Theorem — Delta Method

Suppose $\sqrt{n}(Y_n - \mu) \xrightarrow{d} N(0, \sigma^2)$ and $g$ is differentiable at $\mu$ with $g'(\mu) \ne 0$. Then:

$$ \sqrt{n}(g(Y_n) - g(\mu)) \xrightarrow{d} N\!\left(0, \; [g'(\mu)]^2 \sigma^2\right). $$

In the multivariate case, if $\sqrt{n}(\mathbf{Y}_n - \boldsymbol{\mu}) \xrightarrow{d} N(\mathbf{0}, \Sigma)$ and $g: \mathbb{R}^k \to \mathbb{R}$ is differentiable:

$$ \sqrt{n}(g(\mathbf{Y}_n) - g(\boldsymbol{\mu})) \xrightarrow{d} N\!\left(0, \; (\nabla g(\boldsymbol{\mu}))^\top \Sigma \, \nabla g(\boldsymbol{\mu})\right). $$
Intuition

You already know that $Y_n$ is approximately normal (via CLT). Now you want to know the distribution of $g(Y_n)$. The delta method says: zoom in near $\mu$ and approximate $g$ by its tangent line (first-order Taylor expansion). Since a linear transformation of a Normal is still Normal, $g(Y_n)$ is approximately Normal too — with variance scaled by the squared slope $[g'(\mu)]^2$.

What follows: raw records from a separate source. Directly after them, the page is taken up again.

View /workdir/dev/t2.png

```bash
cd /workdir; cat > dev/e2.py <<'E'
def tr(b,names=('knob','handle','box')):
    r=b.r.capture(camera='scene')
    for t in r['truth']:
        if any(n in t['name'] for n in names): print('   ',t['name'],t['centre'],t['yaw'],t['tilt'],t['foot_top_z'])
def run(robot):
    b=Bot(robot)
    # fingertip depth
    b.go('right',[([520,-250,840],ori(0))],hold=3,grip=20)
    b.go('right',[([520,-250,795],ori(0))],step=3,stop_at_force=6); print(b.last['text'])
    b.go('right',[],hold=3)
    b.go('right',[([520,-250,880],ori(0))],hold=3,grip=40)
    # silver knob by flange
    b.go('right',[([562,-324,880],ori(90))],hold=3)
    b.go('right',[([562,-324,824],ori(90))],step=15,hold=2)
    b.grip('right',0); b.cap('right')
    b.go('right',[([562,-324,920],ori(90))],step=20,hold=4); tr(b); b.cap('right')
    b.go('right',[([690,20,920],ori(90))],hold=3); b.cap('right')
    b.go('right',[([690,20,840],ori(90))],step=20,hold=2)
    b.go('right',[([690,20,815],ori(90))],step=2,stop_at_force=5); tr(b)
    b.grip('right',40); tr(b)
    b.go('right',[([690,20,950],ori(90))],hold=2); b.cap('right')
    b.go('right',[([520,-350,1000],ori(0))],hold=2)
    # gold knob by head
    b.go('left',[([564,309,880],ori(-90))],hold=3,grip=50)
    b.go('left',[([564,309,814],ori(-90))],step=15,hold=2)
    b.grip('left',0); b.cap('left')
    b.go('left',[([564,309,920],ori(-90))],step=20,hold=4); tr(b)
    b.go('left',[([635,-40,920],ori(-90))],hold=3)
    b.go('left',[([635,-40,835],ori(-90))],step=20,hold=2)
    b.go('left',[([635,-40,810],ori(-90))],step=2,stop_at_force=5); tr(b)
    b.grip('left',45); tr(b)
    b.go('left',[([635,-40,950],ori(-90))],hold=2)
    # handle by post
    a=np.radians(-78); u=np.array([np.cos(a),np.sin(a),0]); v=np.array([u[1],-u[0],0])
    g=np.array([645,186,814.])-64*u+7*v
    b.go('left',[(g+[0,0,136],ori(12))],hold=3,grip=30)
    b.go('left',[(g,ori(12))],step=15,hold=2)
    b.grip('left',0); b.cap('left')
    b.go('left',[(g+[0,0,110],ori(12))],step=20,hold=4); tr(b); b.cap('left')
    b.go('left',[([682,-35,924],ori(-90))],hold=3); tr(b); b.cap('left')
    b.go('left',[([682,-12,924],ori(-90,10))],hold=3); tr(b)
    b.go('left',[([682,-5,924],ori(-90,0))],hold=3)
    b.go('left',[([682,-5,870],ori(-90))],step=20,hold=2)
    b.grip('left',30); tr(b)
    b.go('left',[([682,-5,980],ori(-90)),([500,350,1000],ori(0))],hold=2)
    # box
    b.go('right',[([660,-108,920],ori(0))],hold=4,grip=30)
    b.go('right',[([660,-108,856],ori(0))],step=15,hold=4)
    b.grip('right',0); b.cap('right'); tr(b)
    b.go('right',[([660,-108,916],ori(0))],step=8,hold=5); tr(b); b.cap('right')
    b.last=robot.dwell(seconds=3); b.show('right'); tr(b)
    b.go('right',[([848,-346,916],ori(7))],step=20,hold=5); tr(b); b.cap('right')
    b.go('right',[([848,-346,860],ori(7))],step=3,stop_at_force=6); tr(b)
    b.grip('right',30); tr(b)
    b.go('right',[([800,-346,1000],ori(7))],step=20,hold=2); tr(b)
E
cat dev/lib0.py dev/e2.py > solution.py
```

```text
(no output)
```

Example 19 — Estimating a probability transformation

Suppose $\bar{X}_n \xrightarrow{} \mu$ with $\sqrt{n}(\bar{X}_n - \mu) \xrightarrow{d} N(0, \sigma^2)$, and we want the distribution of $g(\bar{X}_n) = \bar{X}_n^2$. Then $g'(\mu) = 2\mu$, so:

$$ \sqrt{n}(\bar{X}_n^2 - \mu^2) \xrightarrow{d} N(0, \; 4\mu^2 \sigma^2). $$
Example 20 — Log transformation

If $\sqrt{n}(\bar{X}_n - \mu) \xrightarrow{d} N(0, \sigma^2)$ and $\mu > 0$, with $g(x) = \log(x)$ and $g'(\mu) = 1/\mu$:

$$ \sqrt{n}(\log \bar{X}_n - \log \mu) \xrightarrow{d} N\!\left(0, \frac{\sigma^2}{\mu^2}\right). $$

This is widely used to construct confidence intervals on a log-scale, which is natural for quantities like ratios or fold-changes.

Why it works: Taylor expansion

Write $g(Y_n) \approx g(\mu) + g'(\mu)(Y_n - \mu)$. Then $\sqrt{n}(g(Y_n) - g(\mu)) \approx g'(\mu) \cdot \sqrt{n}(Y_n - \mu)$. Since $\sqrt{n}(Y_n - \mu) \xrightarrow{d} N(0, \sigma^2)$, multiplying by the constant $g'(\mu)$ scales the variance by $[g'(\mu)]^2$. That's the entire proof idea.